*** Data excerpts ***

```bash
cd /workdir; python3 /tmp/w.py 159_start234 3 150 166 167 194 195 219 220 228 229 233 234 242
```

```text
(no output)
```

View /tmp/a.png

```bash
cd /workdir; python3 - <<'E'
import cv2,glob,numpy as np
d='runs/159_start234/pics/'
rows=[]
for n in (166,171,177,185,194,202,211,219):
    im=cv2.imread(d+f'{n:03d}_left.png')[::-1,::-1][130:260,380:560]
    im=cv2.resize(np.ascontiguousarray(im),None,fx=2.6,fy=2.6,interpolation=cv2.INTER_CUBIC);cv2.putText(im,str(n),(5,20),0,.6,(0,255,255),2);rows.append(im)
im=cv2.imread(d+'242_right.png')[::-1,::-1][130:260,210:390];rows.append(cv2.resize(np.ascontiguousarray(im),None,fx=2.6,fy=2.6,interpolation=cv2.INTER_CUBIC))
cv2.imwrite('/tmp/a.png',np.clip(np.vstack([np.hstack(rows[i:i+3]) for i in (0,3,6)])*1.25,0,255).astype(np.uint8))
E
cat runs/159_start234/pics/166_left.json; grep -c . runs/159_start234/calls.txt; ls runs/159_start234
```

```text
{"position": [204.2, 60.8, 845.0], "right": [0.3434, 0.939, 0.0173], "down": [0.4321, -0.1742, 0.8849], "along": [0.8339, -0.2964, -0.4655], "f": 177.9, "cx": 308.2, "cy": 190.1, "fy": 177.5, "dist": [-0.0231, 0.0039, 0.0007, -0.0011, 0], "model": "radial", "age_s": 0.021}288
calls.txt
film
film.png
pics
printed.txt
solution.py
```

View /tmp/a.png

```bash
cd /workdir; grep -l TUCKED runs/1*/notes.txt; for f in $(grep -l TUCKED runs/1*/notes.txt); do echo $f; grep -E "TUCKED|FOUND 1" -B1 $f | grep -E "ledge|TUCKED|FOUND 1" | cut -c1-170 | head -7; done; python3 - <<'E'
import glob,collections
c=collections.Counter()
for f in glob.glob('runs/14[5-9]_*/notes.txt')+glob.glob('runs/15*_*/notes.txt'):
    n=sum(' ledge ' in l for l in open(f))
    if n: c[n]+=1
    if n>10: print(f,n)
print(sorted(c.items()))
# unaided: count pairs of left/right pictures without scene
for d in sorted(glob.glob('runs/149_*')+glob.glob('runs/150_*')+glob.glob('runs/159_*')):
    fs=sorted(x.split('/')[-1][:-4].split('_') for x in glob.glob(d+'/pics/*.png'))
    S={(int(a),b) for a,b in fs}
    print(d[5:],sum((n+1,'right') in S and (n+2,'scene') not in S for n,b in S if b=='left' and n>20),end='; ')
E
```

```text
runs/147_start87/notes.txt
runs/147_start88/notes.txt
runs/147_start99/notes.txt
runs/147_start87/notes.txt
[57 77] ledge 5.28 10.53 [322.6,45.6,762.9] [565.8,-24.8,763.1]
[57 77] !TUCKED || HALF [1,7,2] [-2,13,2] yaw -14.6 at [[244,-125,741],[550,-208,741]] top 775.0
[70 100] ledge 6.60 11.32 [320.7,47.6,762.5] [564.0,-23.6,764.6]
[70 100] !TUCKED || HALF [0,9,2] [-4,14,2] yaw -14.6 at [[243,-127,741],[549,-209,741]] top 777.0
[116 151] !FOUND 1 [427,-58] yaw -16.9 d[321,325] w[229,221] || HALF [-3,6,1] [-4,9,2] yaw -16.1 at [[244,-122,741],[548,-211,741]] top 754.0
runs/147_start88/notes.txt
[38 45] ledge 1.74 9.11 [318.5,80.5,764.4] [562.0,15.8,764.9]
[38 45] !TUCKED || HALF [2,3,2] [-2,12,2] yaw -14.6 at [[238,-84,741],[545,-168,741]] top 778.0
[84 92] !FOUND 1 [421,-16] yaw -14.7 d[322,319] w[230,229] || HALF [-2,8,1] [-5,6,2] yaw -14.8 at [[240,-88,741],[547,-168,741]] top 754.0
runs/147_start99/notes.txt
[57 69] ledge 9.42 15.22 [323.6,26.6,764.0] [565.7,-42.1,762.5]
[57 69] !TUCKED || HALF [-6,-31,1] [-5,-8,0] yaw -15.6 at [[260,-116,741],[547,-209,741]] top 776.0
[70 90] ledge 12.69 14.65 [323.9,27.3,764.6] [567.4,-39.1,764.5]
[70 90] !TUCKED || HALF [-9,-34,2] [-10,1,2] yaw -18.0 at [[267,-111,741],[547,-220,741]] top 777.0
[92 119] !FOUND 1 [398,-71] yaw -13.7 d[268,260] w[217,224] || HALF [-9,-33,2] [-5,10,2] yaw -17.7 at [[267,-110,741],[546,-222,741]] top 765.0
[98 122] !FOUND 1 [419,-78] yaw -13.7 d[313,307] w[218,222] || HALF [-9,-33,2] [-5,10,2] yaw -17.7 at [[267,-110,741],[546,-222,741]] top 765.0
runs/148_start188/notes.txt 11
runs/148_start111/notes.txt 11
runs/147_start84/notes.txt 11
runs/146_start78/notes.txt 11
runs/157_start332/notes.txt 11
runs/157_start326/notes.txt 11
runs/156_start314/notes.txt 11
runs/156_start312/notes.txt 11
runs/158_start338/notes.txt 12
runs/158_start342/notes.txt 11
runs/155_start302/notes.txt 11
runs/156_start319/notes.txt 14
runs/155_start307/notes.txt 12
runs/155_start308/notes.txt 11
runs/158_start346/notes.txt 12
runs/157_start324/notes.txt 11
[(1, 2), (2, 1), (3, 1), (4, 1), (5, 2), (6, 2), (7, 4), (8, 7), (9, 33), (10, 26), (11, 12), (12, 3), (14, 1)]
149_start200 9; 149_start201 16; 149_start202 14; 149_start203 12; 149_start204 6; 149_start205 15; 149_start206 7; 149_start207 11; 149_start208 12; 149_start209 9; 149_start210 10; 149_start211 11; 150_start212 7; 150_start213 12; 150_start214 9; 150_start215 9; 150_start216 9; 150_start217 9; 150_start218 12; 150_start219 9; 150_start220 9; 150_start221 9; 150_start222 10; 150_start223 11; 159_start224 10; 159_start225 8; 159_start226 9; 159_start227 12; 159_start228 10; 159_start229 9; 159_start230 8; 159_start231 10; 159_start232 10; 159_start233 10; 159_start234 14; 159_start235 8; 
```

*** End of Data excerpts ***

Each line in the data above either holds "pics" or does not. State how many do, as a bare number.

4